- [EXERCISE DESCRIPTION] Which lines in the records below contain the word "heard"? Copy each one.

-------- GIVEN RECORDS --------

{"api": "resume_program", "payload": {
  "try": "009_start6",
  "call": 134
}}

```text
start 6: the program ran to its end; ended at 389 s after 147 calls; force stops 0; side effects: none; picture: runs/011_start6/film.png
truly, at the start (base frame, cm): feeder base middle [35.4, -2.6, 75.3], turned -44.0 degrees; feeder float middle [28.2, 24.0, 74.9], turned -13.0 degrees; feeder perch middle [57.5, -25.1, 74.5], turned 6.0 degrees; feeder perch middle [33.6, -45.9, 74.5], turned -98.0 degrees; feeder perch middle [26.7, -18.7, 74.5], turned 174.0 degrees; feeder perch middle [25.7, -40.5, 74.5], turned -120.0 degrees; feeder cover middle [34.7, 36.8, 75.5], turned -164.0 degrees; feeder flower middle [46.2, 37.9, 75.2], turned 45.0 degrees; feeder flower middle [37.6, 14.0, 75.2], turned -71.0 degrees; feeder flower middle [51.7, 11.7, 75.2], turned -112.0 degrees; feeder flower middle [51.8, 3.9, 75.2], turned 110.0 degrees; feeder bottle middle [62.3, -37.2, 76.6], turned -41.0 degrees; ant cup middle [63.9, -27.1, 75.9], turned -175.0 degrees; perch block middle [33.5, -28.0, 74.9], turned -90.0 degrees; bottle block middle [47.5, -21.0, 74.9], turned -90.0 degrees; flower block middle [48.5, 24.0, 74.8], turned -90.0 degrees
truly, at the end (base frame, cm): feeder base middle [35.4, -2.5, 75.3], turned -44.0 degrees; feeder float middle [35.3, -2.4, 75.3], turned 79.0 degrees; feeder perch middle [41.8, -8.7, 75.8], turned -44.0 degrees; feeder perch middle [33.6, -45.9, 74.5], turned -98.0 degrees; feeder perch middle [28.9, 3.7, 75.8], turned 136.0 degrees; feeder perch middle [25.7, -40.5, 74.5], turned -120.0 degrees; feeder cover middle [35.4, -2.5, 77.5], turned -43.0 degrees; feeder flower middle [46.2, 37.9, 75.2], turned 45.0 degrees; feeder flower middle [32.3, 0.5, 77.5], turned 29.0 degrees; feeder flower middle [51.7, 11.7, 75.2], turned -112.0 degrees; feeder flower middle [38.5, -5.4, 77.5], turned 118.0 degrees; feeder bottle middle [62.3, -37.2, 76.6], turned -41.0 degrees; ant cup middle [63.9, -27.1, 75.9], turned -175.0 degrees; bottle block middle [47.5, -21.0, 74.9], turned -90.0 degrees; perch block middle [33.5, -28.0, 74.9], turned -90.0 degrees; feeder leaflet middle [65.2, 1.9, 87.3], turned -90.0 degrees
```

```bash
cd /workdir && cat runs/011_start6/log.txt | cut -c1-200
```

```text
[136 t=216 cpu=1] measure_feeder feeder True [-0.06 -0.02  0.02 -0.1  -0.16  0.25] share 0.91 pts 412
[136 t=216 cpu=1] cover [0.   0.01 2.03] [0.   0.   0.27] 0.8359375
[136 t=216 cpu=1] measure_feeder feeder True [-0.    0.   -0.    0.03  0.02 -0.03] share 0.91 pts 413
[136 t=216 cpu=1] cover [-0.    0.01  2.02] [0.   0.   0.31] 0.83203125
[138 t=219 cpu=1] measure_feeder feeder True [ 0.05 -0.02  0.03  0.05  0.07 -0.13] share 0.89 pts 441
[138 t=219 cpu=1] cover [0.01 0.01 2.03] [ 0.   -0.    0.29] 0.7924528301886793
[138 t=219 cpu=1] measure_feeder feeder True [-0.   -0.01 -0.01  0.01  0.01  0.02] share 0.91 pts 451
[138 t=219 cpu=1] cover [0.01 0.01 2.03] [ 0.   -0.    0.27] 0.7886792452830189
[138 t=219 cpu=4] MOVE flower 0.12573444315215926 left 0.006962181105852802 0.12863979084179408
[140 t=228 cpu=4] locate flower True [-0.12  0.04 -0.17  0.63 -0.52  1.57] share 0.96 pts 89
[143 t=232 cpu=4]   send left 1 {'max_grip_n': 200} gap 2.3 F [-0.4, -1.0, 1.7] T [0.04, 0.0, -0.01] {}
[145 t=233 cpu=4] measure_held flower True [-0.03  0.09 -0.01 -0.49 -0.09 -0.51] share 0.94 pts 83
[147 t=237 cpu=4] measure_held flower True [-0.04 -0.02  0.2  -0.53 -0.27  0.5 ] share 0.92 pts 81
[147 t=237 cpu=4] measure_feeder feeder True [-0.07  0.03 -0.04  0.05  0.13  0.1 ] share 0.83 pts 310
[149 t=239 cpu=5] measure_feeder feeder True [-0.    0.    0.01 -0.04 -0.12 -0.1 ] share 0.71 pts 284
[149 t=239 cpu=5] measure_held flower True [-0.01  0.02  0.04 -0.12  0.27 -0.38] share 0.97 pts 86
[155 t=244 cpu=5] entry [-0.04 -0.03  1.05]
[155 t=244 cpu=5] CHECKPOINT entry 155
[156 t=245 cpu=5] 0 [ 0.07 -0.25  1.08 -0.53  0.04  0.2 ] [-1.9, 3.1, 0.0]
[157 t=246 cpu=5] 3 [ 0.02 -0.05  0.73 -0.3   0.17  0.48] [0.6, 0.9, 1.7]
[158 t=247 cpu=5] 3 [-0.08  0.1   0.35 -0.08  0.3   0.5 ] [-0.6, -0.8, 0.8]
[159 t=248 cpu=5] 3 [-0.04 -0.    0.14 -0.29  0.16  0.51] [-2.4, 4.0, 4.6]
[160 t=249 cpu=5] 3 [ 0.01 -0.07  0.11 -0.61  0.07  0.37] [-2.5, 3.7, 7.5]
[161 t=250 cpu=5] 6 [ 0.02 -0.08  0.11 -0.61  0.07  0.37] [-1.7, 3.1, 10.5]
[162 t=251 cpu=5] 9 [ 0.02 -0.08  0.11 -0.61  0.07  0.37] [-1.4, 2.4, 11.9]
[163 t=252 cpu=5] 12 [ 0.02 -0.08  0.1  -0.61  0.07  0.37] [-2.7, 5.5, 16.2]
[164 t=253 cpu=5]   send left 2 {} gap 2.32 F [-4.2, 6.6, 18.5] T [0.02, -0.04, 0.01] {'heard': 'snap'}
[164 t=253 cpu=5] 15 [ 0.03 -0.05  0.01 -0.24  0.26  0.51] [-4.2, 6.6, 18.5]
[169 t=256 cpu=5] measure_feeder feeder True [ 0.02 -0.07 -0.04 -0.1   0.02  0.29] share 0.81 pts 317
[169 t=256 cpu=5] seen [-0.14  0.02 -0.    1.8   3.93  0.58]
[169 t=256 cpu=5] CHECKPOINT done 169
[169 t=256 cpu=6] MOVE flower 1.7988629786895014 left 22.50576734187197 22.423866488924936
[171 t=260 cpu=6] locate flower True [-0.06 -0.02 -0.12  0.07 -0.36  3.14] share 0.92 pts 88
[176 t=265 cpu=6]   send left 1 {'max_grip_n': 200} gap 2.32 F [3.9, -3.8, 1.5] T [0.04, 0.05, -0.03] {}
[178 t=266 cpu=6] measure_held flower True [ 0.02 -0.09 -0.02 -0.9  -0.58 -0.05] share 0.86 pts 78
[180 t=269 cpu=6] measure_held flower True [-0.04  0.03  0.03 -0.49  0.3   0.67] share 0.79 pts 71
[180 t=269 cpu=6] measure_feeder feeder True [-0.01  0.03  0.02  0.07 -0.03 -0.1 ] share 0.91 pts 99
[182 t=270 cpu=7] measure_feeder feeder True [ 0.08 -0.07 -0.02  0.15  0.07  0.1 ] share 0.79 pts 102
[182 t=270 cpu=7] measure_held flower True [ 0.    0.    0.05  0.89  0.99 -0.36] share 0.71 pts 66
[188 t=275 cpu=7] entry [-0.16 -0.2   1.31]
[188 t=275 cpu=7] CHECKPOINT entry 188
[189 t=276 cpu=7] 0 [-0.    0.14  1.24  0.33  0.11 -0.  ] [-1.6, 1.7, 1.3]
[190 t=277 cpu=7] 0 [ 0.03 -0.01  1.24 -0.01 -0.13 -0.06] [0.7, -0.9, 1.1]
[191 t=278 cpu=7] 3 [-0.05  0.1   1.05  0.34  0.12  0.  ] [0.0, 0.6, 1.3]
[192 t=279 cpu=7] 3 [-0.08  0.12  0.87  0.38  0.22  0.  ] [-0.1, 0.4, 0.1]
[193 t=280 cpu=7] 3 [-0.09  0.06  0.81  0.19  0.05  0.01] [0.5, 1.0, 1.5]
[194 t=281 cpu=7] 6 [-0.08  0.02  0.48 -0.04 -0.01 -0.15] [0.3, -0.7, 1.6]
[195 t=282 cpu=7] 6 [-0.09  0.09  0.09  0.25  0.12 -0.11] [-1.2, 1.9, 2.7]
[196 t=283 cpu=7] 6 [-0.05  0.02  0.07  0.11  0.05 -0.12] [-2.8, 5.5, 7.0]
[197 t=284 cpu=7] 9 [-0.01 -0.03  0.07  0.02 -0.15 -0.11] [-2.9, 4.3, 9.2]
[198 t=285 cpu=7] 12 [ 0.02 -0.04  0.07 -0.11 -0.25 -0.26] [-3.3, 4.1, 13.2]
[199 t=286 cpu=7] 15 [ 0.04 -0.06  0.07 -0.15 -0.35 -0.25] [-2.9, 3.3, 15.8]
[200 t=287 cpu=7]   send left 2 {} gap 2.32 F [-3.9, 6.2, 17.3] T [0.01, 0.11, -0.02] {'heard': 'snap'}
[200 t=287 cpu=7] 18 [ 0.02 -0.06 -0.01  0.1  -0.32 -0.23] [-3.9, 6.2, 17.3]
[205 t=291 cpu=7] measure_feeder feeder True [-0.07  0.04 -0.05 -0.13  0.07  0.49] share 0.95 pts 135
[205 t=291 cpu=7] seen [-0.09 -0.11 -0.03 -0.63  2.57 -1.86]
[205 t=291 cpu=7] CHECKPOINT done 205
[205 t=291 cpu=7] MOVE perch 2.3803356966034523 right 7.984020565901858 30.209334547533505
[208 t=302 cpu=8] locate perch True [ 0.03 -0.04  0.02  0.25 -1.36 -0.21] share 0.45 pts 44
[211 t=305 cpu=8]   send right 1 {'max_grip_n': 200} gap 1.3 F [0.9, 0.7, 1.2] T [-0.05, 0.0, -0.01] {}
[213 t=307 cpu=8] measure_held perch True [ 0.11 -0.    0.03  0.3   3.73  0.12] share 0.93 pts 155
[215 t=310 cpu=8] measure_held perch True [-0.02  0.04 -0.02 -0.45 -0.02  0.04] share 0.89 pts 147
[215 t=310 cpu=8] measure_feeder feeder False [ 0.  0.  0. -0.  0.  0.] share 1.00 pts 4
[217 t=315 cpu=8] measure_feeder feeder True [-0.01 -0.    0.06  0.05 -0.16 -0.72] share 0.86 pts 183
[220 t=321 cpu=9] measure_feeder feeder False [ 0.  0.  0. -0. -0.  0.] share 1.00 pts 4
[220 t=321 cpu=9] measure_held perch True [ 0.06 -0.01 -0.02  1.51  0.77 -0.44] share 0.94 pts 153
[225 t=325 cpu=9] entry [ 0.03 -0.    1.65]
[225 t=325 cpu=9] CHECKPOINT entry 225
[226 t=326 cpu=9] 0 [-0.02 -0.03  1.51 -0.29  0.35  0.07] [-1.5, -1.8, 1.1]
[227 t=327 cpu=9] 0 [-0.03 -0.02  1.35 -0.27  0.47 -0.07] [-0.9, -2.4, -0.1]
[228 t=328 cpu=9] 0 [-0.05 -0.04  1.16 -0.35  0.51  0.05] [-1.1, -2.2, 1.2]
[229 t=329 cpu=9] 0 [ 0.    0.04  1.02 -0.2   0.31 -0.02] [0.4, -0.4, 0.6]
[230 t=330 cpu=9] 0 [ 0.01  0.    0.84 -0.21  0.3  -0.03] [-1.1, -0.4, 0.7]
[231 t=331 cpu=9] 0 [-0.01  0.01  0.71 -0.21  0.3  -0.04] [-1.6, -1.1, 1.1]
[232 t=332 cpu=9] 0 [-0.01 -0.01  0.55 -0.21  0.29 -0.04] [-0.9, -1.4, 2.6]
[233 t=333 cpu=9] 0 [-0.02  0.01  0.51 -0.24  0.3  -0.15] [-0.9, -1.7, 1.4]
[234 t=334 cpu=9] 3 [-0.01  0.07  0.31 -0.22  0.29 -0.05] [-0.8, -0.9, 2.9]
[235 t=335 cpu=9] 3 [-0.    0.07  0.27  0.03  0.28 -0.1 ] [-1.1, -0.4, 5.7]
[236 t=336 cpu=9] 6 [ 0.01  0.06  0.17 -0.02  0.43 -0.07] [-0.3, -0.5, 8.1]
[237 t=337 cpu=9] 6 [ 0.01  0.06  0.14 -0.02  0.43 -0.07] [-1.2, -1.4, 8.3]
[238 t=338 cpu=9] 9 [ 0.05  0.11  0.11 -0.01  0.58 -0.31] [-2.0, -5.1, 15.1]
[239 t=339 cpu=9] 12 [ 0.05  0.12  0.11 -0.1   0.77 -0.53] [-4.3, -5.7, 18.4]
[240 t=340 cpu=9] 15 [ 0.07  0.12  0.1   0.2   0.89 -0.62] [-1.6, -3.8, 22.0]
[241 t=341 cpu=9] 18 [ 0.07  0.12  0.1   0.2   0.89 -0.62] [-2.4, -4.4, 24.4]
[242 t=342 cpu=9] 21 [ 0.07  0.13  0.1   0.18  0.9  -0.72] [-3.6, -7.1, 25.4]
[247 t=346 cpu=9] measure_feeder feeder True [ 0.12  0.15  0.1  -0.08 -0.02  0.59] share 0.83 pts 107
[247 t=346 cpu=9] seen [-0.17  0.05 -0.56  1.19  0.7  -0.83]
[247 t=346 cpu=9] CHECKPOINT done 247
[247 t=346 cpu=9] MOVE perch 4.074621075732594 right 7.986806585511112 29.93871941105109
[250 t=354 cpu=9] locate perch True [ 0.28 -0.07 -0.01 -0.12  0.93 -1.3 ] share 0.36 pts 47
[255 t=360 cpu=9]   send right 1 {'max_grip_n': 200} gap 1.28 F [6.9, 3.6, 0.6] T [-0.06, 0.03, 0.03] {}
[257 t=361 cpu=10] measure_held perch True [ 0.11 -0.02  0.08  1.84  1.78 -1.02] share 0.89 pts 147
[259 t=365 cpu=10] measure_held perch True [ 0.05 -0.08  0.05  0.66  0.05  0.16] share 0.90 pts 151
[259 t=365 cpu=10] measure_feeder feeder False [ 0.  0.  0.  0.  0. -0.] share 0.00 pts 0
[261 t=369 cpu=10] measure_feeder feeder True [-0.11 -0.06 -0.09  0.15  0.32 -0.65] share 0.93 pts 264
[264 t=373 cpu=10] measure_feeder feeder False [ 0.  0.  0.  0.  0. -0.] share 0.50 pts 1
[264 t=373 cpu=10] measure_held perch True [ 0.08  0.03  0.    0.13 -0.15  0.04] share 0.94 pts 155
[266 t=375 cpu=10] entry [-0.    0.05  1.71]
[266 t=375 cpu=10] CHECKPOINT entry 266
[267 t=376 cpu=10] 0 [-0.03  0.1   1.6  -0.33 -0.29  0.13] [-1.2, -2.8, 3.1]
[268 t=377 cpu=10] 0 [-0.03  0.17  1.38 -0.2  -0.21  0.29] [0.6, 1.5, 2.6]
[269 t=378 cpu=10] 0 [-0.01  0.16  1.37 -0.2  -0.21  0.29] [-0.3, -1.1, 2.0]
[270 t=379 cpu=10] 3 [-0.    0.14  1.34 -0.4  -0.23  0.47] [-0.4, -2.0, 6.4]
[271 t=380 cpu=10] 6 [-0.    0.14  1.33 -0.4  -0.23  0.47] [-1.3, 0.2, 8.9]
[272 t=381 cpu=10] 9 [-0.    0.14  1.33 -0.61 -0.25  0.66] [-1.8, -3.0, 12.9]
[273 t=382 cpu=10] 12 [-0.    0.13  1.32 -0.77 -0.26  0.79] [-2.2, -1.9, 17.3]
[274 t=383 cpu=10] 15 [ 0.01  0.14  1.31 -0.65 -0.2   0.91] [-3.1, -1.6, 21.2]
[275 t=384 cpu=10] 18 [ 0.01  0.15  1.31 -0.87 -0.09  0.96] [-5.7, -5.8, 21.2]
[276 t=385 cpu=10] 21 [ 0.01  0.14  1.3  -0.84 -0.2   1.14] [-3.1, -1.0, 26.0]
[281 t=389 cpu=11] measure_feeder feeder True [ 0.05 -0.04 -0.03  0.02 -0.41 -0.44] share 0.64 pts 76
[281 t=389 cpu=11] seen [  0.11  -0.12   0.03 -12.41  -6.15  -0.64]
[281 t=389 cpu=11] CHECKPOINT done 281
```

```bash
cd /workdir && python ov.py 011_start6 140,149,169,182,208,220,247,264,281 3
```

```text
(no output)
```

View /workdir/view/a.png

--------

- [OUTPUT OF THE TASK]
[164 t=253 cpu=5]   send left 2 {} gap 2.32 F [-4.2, 6.6, 18.5] T [0.02, -0.04, 0.01] {'heard': 'snap'}
[200 t=287 cpu=7]   send left 2 {} gap 2.32 F [-3.9, 6.2, 17.3] T [0.01, 0.11, -0.02] {'heard': 'snap'}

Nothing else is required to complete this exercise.